Traits conferring resistance to antimicrobial compounds have been present in some bacteria since times pre-dating human society, probably as defence mechanisms to antibiotics produced by bacterial communities. The various mechanisms for current resistance are most often known and understood within an evolutionary perspective. However, we do not fully understand the mechanisms behind the persistence of AMR. Removal of selective conditions for development and spread of resistance may result in the levels of resistance decreasing, but not necessarily lead to a full disappearance. The presence of a minor proportion of a bacterial population that is resistant means that it has the potential to outcompete the remaining population should that population again be exposed to a corresponding antibiotic or toxic metal. The interaction between antibiotics/PTM/disinfectant agents and bacteria may be a major cause for development of AMR in bacteria.

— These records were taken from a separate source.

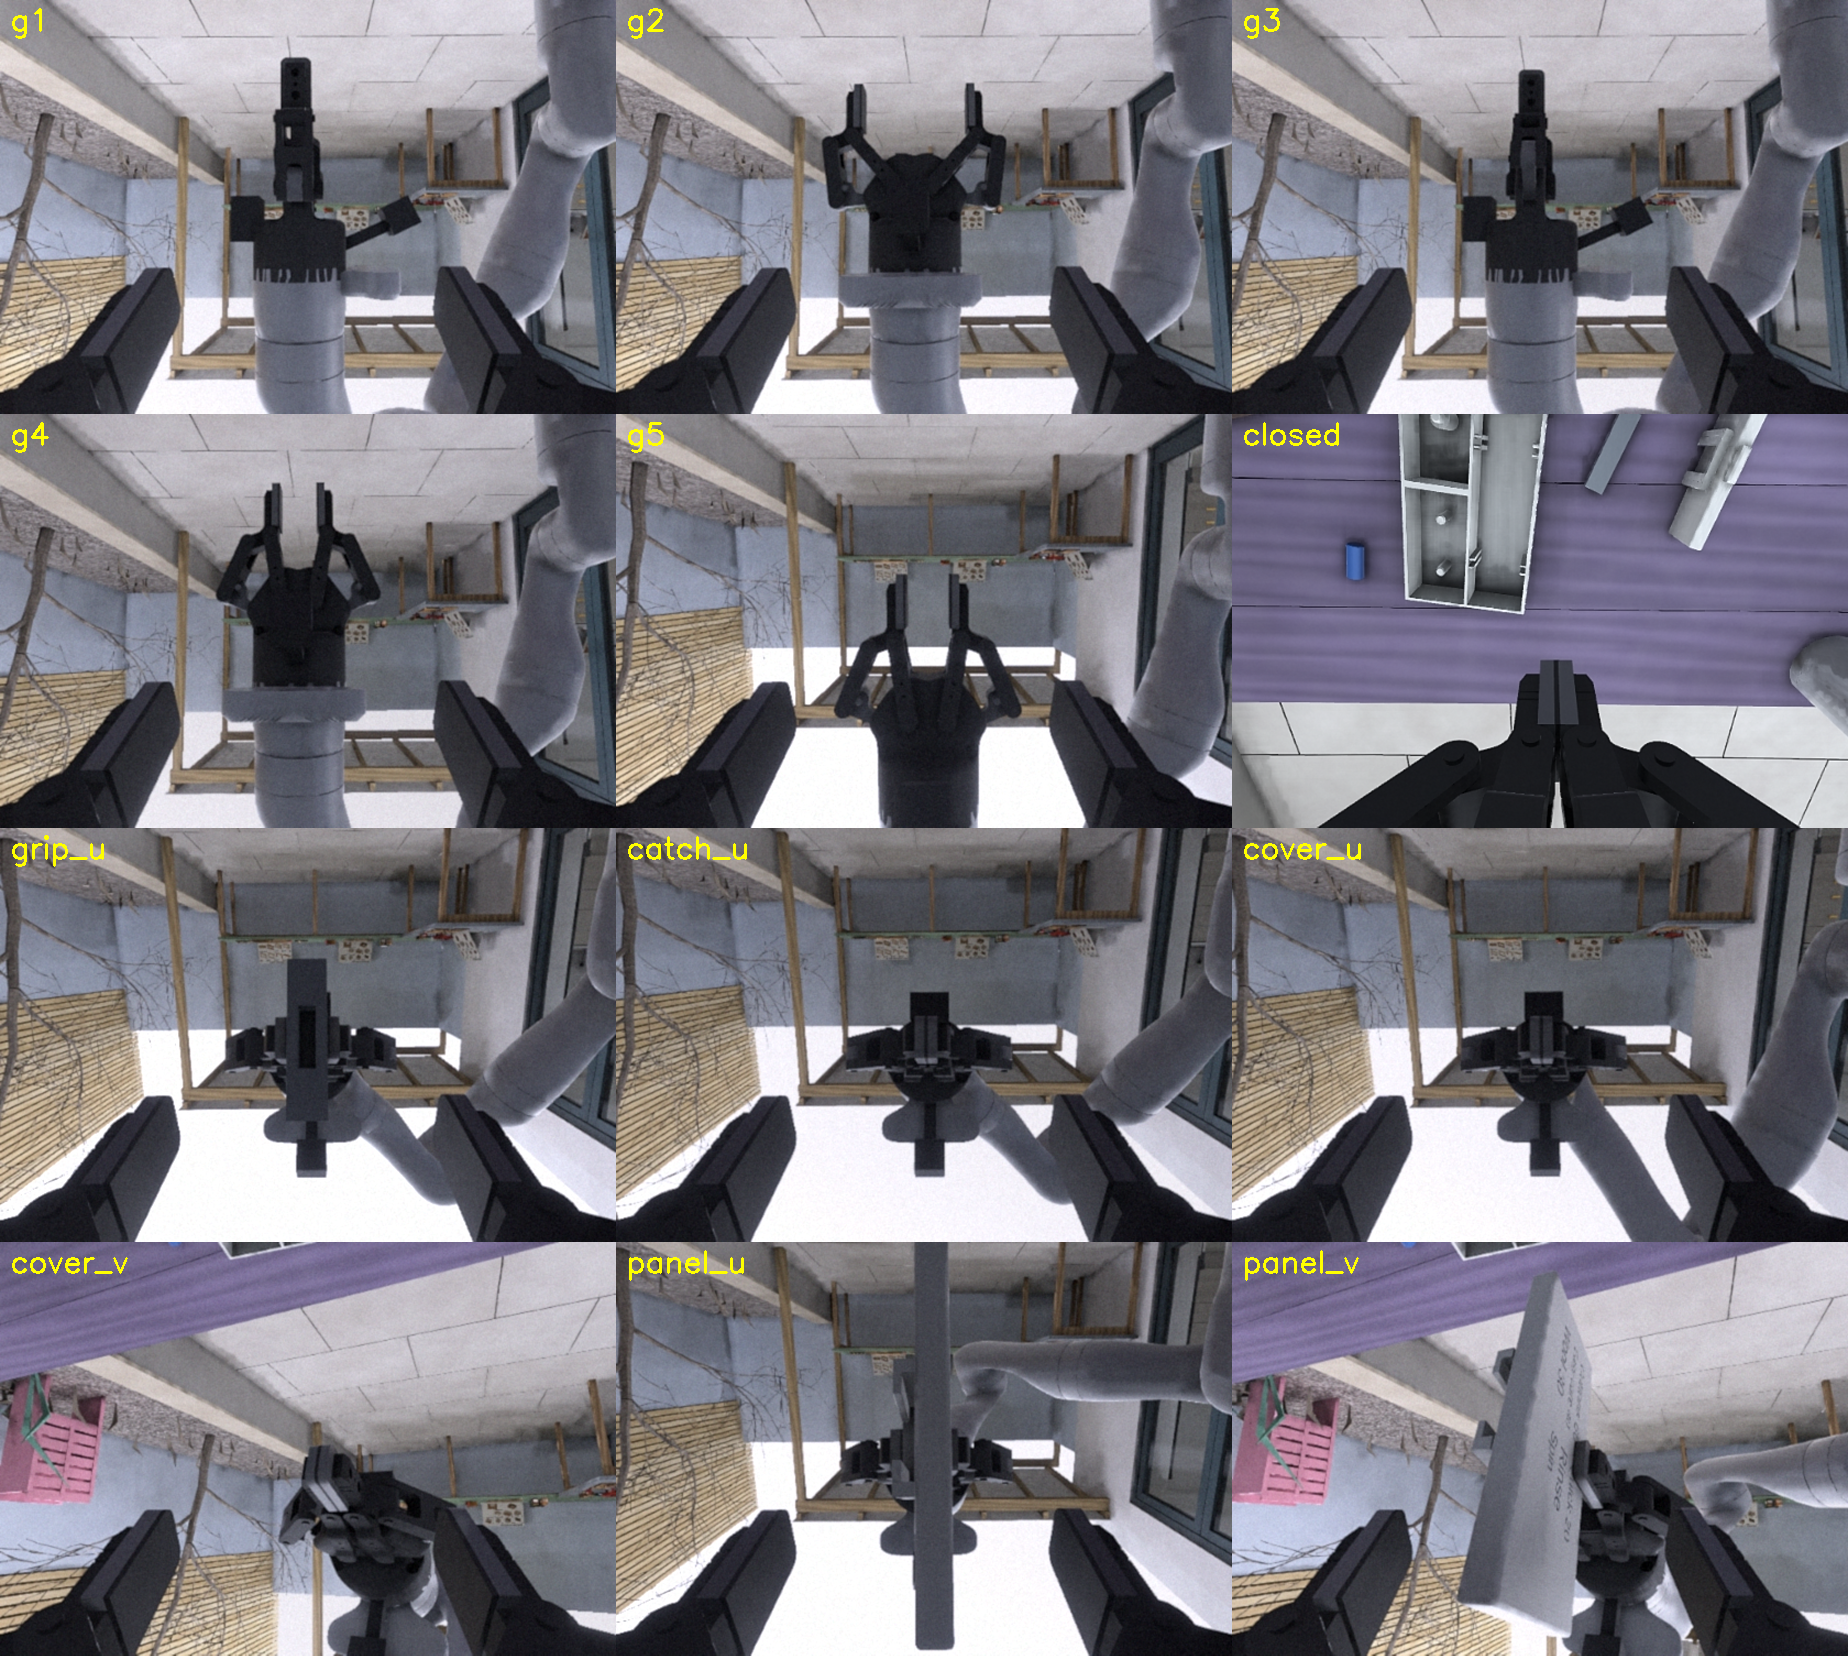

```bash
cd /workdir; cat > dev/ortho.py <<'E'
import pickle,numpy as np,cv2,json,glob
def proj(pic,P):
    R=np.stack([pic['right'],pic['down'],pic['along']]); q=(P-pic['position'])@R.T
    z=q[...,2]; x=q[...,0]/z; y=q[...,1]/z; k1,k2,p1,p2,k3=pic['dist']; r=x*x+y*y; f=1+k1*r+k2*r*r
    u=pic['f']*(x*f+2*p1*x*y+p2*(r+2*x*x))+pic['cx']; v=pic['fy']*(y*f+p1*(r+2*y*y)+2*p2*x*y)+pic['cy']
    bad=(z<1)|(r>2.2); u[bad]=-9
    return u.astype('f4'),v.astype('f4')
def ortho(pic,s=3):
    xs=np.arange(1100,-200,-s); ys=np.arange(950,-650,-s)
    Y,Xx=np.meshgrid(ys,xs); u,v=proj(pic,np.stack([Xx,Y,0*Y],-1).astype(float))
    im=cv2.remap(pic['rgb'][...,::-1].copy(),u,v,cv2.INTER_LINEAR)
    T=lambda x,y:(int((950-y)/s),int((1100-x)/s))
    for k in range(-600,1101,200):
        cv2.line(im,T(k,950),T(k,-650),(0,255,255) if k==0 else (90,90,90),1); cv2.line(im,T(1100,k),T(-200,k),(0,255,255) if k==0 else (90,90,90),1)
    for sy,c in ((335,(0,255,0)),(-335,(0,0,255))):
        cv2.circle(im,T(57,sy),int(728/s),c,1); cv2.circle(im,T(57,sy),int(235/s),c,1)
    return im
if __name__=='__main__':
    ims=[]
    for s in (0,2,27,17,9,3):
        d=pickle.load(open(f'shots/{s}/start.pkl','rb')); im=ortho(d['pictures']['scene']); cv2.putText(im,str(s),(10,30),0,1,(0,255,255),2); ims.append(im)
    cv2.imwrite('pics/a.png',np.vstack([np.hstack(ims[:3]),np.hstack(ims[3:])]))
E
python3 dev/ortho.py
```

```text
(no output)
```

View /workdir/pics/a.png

Through the use of fertilizing materials, the bacterial influx to the environment belongs to the large group of gut microbiota. These bacteria are adapted to the intestinal environment, and their environmental survival abilities are variable. Much of this microbiota will die out and not influence the environmental microbiota over time. Composting of livestock manure and the production process of sewage sludge reduces the number of microbes added to the soil and environment. However, data on the long-term fate of ARB and AMR genes originating from an intestinal environment are fragmented and limited.

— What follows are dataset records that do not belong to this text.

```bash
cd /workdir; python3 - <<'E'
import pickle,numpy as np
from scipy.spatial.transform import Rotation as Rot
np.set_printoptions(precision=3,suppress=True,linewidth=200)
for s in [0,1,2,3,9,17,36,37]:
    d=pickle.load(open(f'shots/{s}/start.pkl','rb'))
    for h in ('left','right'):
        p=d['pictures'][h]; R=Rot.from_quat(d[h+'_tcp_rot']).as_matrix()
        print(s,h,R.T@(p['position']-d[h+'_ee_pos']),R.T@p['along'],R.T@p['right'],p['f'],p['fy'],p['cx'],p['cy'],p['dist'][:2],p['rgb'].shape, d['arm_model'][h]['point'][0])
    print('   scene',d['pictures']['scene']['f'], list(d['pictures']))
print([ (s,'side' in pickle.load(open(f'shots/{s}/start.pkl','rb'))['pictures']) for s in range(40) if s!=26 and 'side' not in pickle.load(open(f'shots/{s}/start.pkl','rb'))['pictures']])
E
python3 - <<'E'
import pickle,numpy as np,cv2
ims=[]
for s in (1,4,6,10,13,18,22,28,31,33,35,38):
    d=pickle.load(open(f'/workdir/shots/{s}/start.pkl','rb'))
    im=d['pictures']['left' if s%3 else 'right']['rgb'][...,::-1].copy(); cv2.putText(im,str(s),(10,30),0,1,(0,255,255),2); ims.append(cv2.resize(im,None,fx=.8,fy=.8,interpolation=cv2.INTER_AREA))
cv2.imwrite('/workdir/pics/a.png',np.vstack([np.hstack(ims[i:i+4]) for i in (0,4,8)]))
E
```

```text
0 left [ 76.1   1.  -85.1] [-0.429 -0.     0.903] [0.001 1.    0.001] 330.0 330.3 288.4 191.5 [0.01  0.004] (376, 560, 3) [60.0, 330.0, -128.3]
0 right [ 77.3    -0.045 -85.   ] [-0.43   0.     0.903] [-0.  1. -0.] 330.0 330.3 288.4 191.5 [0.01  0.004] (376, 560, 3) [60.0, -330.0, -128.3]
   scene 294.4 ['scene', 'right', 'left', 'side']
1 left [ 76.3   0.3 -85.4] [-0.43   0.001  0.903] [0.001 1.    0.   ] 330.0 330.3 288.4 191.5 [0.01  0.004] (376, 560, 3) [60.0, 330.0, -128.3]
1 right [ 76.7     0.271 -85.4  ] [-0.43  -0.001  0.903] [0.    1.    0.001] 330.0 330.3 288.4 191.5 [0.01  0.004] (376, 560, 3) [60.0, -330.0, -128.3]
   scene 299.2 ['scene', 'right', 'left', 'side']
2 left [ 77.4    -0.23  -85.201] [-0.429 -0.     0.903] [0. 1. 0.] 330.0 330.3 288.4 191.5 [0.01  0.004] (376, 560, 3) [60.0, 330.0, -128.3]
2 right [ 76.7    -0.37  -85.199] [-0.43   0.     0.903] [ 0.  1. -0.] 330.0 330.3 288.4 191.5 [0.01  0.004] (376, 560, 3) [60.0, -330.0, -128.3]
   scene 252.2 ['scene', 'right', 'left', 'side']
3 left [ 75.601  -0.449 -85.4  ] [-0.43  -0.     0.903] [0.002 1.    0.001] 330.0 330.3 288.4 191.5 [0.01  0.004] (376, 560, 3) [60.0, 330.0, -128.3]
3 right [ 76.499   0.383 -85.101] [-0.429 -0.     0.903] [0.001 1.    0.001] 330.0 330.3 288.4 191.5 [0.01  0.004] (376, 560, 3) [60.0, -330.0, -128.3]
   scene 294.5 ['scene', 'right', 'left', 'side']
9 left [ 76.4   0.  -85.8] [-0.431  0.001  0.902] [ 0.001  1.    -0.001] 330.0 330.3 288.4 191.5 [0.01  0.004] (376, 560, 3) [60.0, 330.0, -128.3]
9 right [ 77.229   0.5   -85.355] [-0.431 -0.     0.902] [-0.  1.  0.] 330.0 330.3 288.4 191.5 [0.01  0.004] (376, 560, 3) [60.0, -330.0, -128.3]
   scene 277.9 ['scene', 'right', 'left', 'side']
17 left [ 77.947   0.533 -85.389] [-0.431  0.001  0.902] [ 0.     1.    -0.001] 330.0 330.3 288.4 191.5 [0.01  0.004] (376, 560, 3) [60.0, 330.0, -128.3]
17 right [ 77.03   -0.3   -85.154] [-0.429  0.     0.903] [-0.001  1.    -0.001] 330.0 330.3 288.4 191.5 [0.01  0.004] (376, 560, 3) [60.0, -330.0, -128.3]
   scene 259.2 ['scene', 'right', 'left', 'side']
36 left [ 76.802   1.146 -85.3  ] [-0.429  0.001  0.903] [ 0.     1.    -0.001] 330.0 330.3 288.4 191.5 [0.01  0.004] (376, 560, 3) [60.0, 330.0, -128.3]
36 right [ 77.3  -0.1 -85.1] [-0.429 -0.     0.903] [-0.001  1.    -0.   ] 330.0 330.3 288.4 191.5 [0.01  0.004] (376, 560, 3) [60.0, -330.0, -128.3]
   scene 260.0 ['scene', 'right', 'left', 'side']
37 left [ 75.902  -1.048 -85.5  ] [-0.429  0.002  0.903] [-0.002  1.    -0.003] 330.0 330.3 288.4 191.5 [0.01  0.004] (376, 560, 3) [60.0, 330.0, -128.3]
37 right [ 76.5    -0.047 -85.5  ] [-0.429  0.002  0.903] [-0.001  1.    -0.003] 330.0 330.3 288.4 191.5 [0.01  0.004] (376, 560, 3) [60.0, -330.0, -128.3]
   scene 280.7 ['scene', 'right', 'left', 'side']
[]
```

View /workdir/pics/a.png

Uncertainties and lack of knowledge

A number of uncertainties have been identified related to the probability of formation of, and dissemination of, AMR due to the release of toxic metals to the environment. Many of these uncertainties are due to our limited understanding of the complex processes occurring at spatiotemporal scales not fully amendable to experimental investigation. A quantitative framework remains to be developed. There are many data gaps and detailed data on the current and future use of toxic metals, along with their environmental levels, are not readily available. Without these data, estimating the selective levels and MCC that could potentially induce increased AMR is challenging. The present methods for determining AMR in environmental samples are primarily culture-based laboratory studies (± antimicrobials) or using culture-independent methods and examining for the presence of antimicrobial resistance genes (ARGs), using PCR or sequencing. The latter methods do not fully capture the potential for co-selection with toxic metals. There are also uncertainties regarding the ability of toxic metal-resistant bacterial strains to colonize humans or animals, the extent of such colonization, and the ability of their resistance genes to be transferred to resident bacterial species in the environment.

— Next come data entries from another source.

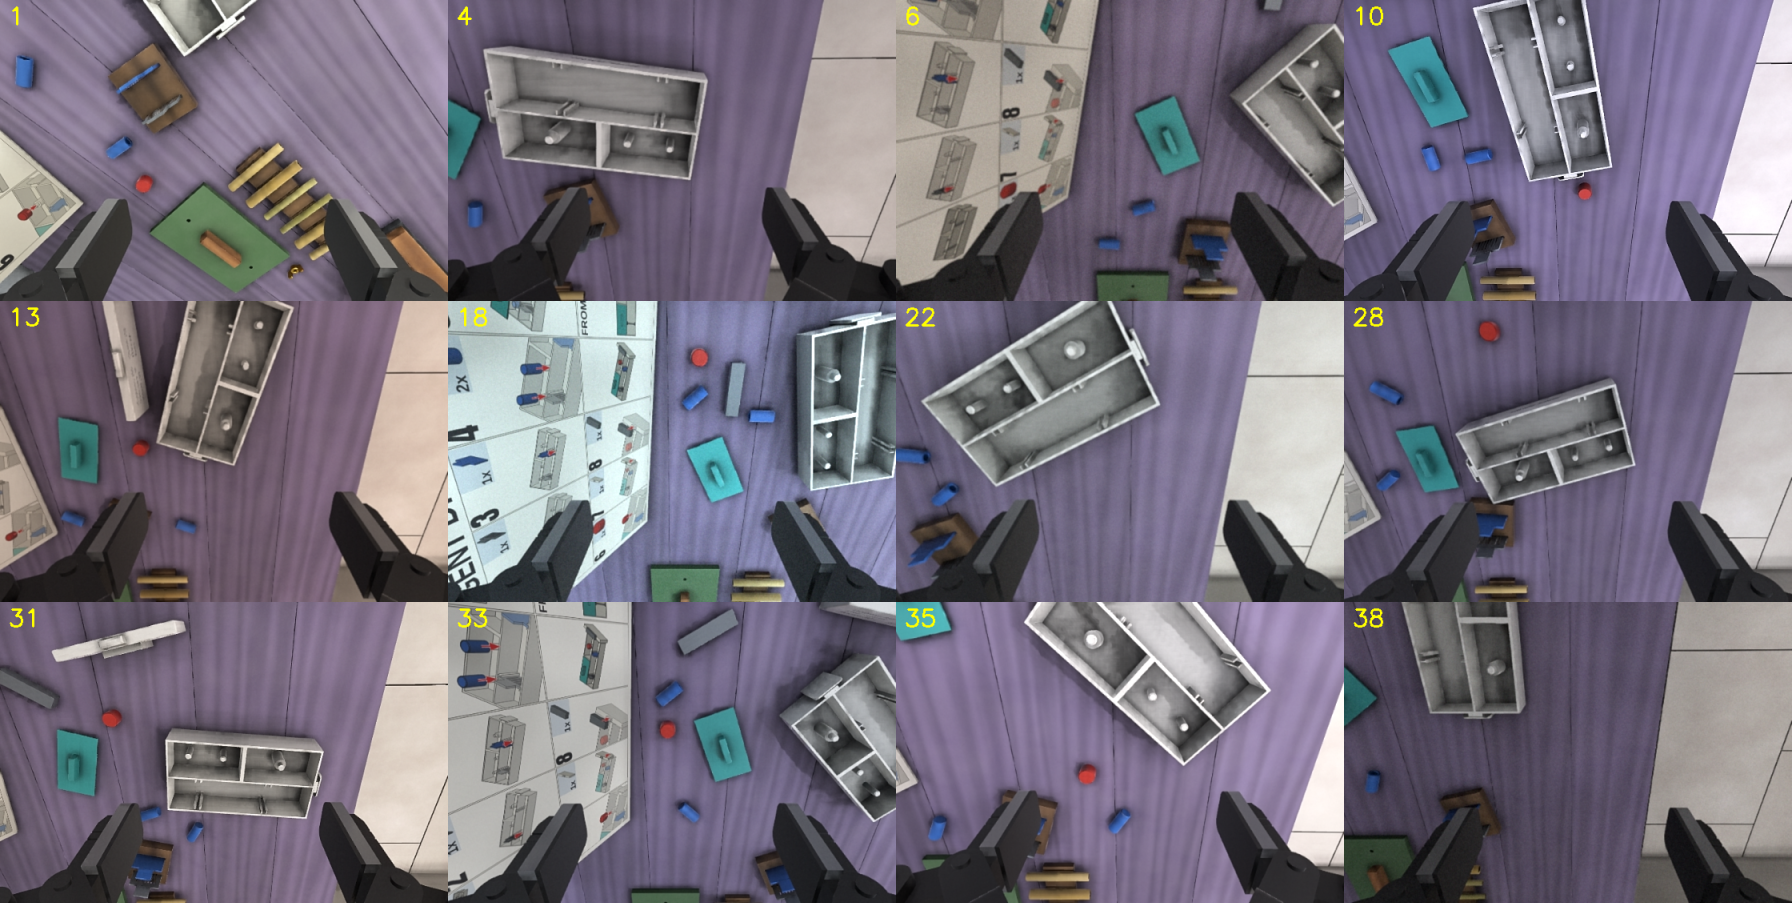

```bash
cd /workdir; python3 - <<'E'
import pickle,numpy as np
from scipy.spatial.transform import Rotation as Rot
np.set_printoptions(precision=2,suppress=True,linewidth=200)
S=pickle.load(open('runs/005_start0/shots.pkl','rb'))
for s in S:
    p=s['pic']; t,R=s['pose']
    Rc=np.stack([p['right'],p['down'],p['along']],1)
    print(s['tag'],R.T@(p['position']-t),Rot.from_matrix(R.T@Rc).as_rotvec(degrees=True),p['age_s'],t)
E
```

There is lack of knowledge regarding links between the level and concentration of PTM in fertilizing products and soil and development of resistance in bacteria. Data regarding the routes and frequencies of transmission of AMR from bacteria of environmental origin to bacteria of animal and human origin were lacking in the published articles reviewed here. Due to the lack of such data, it is difficult to estimate the probability of development, transmission, and persistence of PTM resistance in the Norwegian environment. More research is needed to explain the relationship between development of resistance against potential toxic metals and resistance toward antimicrobial agents in bacteria.